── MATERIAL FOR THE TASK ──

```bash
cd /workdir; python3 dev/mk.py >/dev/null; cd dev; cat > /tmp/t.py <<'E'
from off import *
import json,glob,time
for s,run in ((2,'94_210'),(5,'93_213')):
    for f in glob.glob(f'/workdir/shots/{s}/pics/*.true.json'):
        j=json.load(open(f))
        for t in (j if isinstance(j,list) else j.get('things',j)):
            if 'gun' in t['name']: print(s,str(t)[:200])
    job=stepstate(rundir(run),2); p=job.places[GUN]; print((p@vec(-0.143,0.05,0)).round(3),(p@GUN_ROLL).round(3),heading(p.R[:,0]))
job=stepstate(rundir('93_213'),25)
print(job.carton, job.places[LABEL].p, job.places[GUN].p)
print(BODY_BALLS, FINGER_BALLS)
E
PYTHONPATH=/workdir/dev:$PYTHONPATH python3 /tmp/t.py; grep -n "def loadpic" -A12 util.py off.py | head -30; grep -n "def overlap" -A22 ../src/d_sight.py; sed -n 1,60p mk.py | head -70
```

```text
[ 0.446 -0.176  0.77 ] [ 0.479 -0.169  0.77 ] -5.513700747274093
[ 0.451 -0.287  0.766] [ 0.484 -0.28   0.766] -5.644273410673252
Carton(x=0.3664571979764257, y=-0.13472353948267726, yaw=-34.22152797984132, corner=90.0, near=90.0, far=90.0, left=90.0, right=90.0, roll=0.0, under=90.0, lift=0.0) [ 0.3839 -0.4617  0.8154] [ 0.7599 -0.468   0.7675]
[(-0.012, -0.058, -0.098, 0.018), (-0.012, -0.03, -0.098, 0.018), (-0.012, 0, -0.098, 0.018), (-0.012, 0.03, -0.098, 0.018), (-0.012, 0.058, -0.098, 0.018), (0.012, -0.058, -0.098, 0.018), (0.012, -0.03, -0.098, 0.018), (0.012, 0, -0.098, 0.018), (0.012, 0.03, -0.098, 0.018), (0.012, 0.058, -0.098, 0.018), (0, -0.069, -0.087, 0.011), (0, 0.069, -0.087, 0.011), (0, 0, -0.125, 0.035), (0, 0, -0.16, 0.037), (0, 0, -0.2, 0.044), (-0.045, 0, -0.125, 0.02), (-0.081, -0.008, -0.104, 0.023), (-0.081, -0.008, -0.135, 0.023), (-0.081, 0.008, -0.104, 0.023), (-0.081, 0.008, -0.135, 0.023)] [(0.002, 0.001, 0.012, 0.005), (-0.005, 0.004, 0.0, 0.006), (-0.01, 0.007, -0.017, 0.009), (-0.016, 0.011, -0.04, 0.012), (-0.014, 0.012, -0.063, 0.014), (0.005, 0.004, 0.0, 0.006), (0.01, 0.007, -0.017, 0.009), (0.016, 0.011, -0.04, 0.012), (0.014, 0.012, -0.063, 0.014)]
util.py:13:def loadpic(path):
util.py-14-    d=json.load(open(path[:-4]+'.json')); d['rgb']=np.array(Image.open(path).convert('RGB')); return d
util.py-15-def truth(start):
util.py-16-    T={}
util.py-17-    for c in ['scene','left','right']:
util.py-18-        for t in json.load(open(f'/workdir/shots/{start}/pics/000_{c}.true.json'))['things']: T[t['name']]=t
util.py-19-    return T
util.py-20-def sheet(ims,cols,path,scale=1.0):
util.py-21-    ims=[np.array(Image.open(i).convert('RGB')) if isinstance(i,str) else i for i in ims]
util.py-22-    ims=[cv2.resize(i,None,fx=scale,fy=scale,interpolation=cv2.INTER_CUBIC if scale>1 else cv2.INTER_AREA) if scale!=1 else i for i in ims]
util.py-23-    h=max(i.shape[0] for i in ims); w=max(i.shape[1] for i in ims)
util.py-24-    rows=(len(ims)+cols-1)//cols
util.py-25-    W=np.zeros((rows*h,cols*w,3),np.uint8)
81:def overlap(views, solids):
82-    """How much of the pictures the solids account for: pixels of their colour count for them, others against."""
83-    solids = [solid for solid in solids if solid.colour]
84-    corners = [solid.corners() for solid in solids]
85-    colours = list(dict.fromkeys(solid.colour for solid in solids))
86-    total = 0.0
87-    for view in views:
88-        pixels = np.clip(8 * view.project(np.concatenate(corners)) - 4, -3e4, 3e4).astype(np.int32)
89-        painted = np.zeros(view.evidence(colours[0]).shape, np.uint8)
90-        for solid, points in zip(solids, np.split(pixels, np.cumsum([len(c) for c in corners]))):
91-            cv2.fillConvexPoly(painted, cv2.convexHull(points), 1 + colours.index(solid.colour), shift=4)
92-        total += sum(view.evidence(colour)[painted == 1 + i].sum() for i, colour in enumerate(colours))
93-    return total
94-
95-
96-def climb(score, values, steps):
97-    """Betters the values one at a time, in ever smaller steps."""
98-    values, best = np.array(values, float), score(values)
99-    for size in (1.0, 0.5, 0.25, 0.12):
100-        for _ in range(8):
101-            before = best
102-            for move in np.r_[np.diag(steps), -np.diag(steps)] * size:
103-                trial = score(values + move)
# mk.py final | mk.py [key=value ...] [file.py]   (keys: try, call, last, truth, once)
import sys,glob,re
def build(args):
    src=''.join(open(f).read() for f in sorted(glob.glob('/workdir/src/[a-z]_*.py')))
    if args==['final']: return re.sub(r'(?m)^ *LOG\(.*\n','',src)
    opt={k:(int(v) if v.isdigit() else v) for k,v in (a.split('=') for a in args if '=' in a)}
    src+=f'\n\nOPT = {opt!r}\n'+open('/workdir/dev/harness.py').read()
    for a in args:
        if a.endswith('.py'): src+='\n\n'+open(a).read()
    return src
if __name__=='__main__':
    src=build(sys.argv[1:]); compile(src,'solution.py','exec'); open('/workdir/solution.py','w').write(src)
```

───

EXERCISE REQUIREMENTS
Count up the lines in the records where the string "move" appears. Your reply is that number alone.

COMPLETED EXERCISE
2